Шагая в класс бок о бок с Русаковым, придерживая вместе с ним чижиную клетку, Пашка полагал: сейчас Косова и Гуля усадят Русакова за учительский стол рядом с собой, Русаков поставит на стол клетку с Юлькой да и сразу махнёт Пашке: «Садись к нам тоже!» И вот они устроятся у всех на виду, и класс будет смотреть, какие они все трое — Русаков, Юлька, Пашка — друзья. Весь класс на них будет любоваться, а когда Русаков заговорит про Кыж, про экспресс, да Юлька ещё ему подпоёт, да ещё Пашка сам подскажет чего-нибудь, то все так и захлопают в ладоши. Все, даже Косова, захлопают тому небывалому в классе празднику, посреди которого — он, Пашка Зубарев, и его кыжымские друзья. Ну, а затем Русаков поднимется, отдаст всем поклон, как недавно отдал Косовой, и вот тут-то заявит: «Ну, а сейчас прощайся, Пашка, с классом, наступило время ехать тебе домой, к бабушке в Кыж!» И, хотя как раз теперь-то, после цыпляточного заговора, Пашке будет жаль покидать Стёпу-Калинушку, жаль Федю Тучкина и всех других мальчиков-заговорщиков, даже девочек, а особенно Гулю, — он, однако, тянуть время не будет, а гаркнет: «Прощай, интернат!», да и ринется в спальню собирать свои вещички.
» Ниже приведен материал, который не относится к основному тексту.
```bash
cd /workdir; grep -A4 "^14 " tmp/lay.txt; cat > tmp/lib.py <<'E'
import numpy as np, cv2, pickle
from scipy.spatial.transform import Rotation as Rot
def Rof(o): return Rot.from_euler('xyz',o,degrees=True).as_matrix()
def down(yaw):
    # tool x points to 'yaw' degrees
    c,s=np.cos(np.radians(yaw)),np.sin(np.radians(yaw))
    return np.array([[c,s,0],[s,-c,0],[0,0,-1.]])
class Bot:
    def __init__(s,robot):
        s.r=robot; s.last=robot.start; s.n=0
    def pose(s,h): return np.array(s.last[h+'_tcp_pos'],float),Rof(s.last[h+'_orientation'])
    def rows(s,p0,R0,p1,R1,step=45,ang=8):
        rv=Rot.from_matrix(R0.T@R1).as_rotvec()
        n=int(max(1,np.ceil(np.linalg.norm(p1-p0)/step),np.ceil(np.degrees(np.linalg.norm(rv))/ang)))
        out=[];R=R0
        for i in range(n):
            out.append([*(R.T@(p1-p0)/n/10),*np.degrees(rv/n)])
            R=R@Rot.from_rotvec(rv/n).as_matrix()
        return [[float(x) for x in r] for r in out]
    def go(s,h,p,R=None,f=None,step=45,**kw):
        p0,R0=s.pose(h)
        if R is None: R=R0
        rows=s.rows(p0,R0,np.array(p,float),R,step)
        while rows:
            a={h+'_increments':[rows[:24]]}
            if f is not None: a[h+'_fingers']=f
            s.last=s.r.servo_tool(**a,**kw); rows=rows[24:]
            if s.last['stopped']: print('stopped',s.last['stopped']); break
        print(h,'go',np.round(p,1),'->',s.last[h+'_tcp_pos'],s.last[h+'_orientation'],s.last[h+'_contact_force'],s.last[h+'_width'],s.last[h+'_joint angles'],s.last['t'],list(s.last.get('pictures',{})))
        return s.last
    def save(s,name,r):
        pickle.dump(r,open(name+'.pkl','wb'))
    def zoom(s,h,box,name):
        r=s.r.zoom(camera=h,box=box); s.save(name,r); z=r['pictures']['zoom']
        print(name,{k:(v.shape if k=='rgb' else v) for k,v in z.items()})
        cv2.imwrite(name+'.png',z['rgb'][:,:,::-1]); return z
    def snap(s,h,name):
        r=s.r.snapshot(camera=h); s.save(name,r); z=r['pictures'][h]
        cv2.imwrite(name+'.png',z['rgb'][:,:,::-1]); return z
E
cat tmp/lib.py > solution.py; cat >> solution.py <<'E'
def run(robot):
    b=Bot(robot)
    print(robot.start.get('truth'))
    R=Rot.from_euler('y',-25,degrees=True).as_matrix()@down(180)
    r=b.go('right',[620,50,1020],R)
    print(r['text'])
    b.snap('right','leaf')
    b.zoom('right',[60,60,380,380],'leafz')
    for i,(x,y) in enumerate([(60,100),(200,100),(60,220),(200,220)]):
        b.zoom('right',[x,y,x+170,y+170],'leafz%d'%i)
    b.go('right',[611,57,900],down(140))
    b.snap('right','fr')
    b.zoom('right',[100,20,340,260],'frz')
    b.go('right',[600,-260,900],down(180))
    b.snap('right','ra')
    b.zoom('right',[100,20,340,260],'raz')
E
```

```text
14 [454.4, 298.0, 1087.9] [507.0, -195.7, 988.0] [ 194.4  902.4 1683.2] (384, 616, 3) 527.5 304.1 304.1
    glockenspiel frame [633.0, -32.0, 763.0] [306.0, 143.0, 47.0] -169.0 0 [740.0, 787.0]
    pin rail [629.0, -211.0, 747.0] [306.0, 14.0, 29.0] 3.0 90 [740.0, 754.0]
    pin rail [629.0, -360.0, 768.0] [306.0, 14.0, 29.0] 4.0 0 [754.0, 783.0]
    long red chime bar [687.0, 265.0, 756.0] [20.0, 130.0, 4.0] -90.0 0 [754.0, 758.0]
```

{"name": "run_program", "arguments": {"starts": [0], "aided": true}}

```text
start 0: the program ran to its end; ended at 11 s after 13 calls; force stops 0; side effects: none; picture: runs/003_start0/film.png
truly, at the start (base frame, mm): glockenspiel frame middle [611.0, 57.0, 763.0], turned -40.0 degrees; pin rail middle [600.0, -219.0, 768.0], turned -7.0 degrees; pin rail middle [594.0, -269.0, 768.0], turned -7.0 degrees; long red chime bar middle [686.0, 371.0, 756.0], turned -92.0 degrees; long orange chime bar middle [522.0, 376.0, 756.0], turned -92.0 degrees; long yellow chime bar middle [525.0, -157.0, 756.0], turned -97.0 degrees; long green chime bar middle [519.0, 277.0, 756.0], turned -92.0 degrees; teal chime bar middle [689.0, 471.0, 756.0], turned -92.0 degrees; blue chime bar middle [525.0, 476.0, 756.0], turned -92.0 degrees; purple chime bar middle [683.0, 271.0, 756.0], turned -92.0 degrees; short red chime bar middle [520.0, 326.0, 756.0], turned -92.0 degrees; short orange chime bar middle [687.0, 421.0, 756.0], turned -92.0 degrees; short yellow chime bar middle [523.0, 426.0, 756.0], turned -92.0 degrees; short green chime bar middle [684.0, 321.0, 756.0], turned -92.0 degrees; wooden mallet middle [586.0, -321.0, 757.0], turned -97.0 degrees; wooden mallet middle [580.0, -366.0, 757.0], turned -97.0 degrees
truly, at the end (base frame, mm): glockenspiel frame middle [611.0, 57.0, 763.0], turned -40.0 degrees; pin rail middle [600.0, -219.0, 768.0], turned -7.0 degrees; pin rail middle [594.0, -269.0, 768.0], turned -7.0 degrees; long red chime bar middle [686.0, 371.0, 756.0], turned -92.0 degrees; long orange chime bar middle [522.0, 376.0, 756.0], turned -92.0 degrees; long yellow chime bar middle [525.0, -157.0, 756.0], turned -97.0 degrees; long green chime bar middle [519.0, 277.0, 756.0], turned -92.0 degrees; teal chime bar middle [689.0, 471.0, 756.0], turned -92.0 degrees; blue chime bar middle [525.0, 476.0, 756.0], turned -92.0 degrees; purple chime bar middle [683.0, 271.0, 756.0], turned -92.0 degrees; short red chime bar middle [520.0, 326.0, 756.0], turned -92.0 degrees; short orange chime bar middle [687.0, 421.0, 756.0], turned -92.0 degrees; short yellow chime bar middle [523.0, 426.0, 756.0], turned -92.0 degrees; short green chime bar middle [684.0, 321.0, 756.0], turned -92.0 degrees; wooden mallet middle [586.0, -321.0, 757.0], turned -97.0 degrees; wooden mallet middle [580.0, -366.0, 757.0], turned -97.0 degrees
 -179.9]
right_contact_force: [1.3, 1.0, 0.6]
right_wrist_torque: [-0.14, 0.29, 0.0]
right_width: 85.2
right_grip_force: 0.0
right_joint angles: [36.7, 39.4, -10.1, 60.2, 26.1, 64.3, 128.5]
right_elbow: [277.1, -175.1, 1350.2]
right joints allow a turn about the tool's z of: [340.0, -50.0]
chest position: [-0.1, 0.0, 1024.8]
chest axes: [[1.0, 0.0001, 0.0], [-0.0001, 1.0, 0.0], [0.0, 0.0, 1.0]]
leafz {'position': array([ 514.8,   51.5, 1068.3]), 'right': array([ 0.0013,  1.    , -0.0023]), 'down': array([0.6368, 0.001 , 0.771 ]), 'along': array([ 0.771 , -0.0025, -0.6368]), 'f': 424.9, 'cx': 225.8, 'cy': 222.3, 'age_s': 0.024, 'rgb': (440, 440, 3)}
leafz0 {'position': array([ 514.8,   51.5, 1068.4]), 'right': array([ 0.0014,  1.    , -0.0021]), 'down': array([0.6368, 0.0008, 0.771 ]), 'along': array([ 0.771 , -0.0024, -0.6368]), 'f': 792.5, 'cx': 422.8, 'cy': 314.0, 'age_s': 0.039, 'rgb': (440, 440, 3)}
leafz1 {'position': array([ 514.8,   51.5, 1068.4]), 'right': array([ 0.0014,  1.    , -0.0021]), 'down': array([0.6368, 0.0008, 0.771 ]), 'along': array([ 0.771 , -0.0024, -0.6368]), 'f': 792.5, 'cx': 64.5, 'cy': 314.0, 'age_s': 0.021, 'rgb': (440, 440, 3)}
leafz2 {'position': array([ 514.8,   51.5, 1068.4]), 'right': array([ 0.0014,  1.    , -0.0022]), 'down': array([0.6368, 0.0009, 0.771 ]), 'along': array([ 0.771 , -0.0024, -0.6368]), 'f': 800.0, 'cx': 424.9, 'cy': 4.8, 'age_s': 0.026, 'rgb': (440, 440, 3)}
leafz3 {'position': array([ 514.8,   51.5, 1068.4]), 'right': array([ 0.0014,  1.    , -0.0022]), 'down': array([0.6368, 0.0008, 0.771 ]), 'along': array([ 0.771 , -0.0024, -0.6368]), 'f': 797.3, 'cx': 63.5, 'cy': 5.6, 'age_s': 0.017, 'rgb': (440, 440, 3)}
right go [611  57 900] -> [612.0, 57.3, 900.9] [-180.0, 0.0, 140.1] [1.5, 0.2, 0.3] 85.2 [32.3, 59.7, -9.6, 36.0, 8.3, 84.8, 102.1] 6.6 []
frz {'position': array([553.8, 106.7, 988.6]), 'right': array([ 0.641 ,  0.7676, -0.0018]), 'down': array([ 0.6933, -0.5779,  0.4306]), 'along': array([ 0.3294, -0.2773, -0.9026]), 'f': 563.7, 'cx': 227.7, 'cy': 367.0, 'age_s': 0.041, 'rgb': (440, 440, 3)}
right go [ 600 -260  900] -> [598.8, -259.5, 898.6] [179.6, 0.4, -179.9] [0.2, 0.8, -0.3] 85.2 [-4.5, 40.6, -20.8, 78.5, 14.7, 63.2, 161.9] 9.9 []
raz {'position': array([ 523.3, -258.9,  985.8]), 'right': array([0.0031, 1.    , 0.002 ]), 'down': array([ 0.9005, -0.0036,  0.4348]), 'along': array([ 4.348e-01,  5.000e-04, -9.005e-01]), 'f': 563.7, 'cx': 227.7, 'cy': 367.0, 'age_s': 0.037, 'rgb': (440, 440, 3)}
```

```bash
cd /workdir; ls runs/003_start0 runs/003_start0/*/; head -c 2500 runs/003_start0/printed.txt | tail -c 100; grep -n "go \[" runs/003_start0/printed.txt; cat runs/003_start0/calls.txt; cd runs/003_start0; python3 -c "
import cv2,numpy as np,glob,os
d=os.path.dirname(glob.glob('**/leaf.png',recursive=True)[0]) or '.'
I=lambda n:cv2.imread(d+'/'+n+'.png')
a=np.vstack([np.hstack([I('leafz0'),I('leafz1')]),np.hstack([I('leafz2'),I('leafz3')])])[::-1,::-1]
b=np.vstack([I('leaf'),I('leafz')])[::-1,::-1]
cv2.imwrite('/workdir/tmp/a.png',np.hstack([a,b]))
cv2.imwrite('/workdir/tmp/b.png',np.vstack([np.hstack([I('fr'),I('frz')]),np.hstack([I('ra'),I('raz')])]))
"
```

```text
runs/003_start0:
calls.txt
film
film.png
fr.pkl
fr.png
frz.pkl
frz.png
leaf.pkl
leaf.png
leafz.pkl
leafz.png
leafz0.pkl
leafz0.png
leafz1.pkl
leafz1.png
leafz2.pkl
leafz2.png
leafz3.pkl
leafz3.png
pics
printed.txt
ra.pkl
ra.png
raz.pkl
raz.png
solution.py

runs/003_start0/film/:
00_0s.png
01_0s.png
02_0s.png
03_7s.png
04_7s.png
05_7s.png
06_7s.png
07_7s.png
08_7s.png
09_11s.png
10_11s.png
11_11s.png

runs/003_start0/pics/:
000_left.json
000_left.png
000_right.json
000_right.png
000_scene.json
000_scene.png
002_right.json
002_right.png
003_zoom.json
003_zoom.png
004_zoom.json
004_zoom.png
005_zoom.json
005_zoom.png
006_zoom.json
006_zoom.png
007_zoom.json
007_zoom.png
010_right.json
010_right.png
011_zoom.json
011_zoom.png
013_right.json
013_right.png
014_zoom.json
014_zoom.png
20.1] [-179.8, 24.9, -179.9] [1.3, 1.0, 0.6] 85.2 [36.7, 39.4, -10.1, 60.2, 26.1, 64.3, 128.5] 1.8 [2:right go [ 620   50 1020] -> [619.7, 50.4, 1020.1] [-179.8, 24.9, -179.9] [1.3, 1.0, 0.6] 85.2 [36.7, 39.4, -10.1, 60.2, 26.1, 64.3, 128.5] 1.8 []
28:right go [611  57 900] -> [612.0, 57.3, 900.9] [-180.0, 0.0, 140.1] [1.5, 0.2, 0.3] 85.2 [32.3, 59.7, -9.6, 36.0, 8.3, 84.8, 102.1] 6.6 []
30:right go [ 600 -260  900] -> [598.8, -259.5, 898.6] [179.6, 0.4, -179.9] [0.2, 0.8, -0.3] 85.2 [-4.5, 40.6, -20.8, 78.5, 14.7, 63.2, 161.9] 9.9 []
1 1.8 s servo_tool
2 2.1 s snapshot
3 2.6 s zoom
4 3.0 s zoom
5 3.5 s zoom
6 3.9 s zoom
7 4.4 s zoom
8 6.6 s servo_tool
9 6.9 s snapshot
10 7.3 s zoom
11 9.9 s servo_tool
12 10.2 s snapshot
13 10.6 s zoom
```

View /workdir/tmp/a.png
Но вышло всё совсем не так…
Ещё когда выходили из спальни, ещё на ходу в коридоре Пашка почувствовал: его от Русакова оттирают. Не то чтобы силой отпихивают, а именно этак помаленьку оттирают. Причём, как ни странно, энергичнее всех действуют не мальчики, а девочки. И теснятся они не к чижу Юльке, на Юльку они почти не глядят, они лепятся прямо к Русакову. Те же, кто в толкотне прилепиться не сумел, те забегают вперёд и, оглядываясь, устремляя на долгорослого Русакова сияющие глаза, всё спрашивают и спрашивают наперебой: «А ты к нам надолго? А ты к нам навсегда? А ты с нами завтра и послезавтра, и послепослезавтра побудешь?»
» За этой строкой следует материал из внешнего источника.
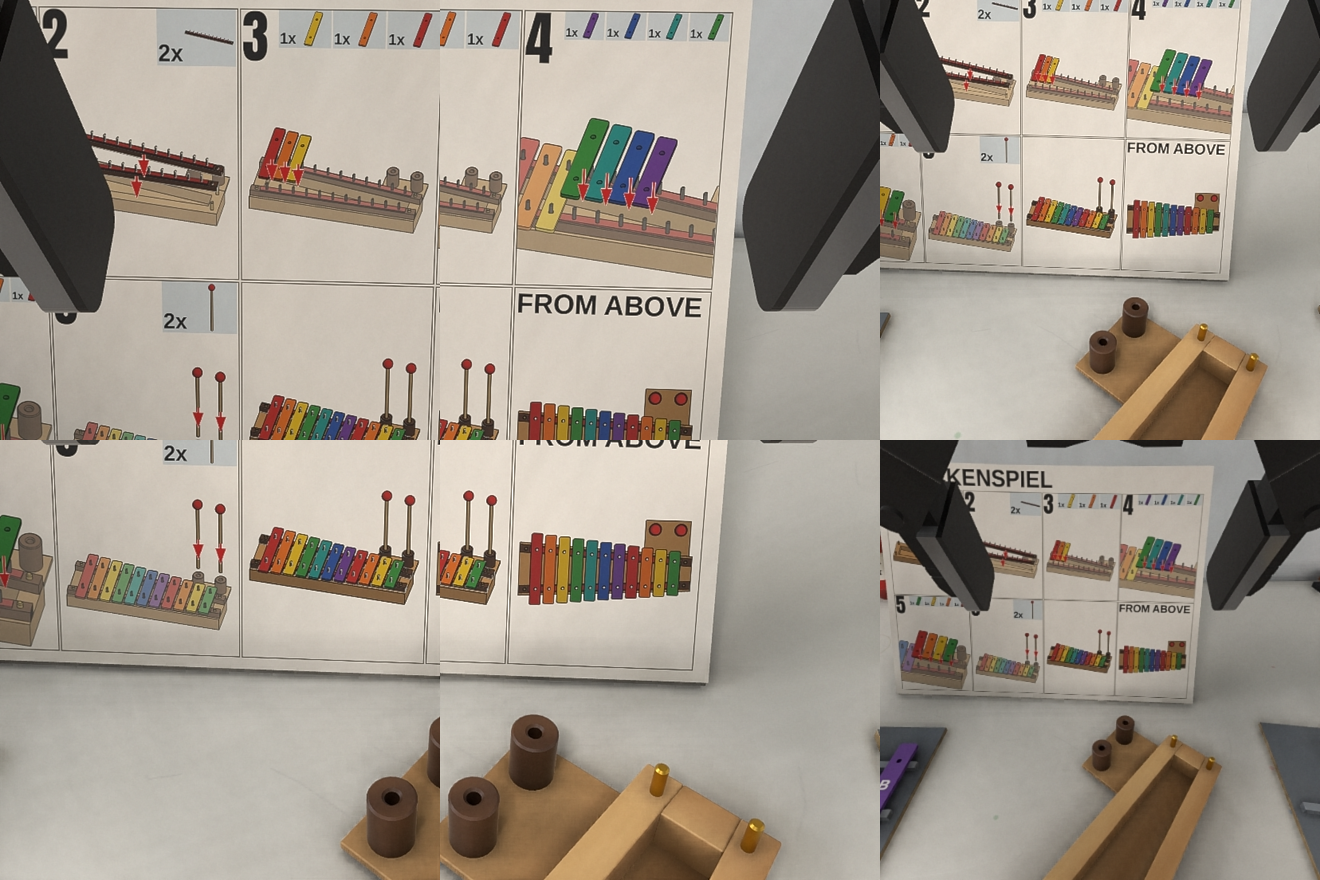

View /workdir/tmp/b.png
В этом галдеже, писке, толкотне все позабыли не только про Юльку, все позабыли даже про Пашку. Русаков, похоже, и тот про Пашку забыл. Раздосадованный Пашка стал тоже толкаться, да
В классе порядок наводить принялись Косова с Гулей. Но и здесь ребятишки чуть-чуть поуспокоились только тогда, когда за дело взялся Русаков сам. Он сказал:
— От вашего шума чижик оглохнет! Смотрите, как присмирел. Усаживайтесь каждый на своё место, тогда я отвечу на каждый ваш вопрос.
Все сразу послушались, сели. Пашка, деваться ему некуда, сел тоже на своё законное место рядом со Стёпой Калинушкиным.
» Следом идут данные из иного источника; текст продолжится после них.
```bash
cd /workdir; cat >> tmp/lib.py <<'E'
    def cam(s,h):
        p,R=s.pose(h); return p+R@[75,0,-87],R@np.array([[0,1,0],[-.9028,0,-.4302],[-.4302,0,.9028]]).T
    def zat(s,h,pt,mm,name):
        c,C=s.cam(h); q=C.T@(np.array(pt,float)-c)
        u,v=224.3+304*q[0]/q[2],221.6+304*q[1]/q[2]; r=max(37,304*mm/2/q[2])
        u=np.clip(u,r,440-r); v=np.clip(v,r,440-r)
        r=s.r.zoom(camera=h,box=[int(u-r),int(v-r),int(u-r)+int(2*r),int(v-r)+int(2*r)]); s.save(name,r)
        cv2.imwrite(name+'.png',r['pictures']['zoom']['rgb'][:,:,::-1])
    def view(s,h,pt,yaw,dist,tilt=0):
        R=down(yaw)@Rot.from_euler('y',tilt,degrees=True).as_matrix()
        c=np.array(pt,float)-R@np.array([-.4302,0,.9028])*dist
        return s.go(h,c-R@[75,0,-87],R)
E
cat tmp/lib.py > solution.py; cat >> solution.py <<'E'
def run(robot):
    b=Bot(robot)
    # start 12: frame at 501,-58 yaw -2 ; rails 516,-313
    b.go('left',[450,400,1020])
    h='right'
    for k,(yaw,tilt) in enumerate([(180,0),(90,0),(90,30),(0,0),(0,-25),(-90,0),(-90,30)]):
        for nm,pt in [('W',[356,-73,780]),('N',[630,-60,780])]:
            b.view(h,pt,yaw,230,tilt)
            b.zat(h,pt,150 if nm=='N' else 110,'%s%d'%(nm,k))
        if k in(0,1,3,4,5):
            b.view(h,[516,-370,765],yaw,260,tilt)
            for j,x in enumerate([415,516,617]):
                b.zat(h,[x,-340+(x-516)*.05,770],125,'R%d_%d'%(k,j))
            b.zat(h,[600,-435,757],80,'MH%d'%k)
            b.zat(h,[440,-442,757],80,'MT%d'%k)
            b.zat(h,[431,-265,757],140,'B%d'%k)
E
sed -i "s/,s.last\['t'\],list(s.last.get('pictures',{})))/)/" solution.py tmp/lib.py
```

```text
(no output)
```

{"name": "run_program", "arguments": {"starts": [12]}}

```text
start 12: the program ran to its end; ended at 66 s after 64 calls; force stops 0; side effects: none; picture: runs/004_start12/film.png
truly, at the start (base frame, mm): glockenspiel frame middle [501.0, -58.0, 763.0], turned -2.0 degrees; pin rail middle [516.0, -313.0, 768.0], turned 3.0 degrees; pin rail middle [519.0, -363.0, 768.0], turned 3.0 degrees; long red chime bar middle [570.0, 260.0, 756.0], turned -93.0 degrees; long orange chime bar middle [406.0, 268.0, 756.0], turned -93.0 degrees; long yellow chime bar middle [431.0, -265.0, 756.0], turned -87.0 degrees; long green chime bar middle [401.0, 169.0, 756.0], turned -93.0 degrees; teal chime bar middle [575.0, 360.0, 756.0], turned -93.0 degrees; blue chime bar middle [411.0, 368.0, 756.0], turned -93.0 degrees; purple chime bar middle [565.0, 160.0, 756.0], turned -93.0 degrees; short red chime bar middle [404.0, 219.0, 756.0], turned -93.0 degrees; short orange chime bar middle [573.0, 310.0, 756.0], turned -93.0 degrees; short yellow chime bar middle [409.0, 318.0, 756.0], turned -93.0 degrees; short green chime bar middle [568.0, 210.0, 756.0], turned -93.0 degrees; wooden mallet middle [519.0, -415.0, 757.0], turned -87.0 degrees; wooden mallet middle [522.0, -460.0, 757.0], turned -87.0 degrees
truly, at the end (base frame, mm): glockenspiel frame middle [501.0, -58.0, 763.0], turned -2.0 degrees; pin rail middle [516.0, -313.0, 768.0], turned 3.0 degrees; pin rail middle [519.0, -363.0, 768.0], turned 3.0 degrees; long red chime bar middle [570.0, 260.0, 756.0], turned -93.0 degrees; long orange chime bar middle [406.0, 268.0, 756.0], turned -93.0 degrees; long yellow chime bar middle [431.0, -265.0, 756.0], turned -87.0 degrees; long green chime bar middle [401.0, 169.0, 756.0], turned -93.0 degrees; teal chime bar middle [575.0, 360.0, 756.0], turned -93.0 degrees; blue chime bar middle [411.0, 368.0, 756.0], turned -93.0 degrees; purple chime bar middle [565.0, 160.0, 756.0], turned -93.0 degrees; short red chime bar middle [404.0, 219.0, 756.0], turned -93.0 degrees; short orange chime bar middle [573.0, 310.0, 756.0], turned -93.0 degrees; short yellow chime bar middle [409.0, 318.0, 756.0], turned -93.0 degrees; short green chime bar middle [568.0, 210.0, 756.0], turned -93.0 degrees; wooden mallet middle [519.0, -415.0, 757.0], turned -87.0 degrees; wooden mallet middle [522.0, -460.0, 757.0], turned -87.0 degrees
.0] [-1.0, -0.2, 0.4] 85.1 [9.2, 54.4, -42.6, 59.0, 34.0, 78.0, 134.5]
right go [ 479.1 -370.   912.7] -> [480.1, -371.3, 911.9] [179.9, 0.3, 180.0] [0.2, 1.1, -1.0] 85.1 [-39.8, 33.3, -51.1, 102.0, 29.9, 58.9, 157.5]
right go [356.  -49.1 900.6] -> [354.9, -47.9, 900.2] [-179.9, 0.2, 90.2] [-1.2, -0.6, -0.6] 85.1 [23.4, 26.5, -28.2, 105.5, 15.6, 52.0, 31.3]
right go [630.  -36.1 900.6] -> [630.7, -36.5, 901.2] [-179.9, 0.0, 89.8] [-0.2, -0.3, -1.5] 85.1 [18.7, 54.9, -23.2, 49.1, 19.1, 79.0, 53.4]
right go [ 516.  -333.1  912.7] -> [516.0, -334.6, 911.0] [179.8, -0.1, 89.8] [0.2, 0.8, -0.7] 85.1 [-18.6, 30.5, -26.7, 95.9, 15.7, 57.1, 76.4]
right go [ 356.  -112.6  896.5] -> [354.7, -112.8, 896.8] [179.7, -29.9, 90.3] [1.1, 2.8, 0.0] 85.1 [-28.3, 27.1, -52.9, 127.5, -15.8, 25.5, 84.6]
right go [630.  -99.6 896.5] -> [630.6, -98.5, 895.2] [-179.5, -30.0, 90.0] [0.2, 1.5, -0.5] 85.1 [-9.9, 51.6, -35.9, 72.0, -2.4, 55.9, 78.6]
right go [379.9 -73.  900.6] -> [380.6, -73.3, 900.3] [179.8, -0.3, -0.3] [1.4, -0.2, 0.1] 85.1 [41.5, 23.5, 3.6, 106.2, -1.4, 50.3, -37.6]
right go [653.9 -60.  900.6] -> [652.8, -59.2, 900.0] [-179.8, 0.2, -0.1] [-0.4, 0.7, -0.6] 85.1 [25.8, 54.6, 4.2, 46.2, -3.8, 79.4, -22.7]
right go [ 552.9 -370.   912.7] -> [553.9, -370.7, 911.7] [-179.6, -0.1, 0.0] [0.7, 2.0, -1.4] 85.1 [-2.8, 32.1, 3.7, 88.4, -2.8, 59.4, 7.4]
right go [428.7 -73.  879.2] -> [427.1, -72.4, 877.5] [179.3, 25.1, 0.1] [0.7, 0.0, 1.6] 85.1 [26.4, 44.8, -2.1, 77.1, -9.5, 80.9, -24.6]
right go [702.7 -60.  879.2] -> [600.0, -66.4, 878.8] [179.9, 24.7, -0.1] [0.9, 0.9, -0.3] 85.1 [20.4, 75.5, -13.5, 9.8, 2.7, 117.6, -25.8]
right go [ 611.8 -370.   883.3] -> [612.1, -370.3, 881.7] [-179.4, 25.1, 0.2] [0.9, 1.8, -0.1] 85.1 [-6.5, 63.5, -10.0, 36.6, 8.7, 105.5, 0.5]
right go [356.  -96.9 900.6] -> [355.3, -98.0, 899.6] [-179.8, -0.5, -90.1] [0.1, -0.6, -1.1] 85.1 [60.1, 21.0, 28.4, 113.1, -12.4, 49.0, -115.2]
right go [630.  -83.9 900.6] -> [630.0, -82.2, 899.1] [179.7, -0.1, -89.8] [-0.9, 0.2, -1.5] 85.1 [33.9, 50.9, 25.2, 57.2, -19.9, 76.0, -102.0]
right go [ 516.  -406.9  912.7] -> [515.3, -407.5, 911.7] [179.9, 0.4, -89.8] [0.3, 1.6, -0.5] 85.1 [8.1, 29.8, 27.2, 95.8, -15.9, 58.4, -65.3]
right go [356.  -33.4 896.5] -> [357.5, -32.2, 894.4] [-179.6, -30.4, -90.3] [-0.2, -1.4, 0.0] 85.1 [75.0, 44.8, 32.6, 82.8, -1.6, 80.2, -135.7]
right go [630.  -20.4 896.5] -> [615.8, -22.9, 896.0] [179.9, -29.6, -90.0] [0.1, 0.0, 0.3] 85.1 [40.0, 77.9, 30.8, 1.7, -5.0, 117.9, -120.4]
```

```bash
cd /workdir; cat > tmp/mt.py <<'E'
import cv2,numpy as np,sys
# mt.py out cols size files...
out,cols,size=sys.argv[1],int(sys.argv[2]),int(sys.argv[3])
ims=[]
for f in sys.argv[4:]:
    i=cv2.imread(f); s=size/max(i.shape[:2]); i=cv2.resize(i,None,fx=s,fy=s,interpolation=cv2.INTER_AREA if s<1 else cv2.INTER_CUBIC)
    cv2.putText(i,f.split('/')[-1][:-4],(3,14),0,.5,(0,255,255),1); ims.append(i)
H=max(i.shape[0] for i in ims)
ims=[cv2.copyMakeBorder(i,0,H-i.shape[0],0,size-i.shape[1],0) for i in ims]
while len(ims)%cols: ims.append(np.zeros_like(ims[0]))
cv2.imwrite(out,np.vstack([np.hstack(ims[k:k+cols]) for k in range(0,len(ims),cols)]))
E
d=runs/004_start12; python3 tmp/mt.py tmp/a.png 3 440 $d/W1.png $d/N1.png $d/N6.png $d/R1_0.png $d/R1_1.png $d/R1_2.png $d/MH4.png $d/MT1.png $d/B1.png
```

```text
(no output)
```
Но сесть-то ребятишки сели, а всё равно каждый тянул вверх руку, каждый с нетерпением приговаривал: «У меня есть вопрос! У меня есть вопрос!» От этих выкриков по классу катился нестройный гул.
Тогда Косова сказала:
— Какие могут быть вопросы, когда мы ещё не услышали обещанного рассказа о железной дороге! Я думаю, рассказ начинать вполне пора.
Но тут сказала Гуля:
— Отчего же? Если вопросы есть, то пускай ребята спрашивают.
— Точно! — кивнул Русаков. — Мне на вопросы отвечать даже легче. Пусть спрашивают, пусть!
— Чивли-чай! — подсвистнул Русакову Юлька. — Чивли-чай!
Класс дружно заулыбался, все принялись тянуть руки выше.
Русаков ребят улыбчиво оглядел, долго не мог ни на ком остановиться. Наконец его выбор пал на Стёпу Калинушкина, да и то потому, что Стёпа единственный изо всех руки своей не поднял.
Даже Пашка, который был всё-таки уверен, что Русаков о нём обязательно и отдельно вспомнит, даже он поднял руку, чтобы спросить о бабушке, а вот Стёпа, как сел за парту, как глаза вниз опустил, так до сей поры и не ворохнулся.
— У тебя, малыш, разве воцросов нет? — спросил Русаков.
— Это не малыш, это Стёпа! — поправил Русакова Пашка.
— Прошу прощения… У тебя, Стёпа, разве ни одного вопроса не имеется?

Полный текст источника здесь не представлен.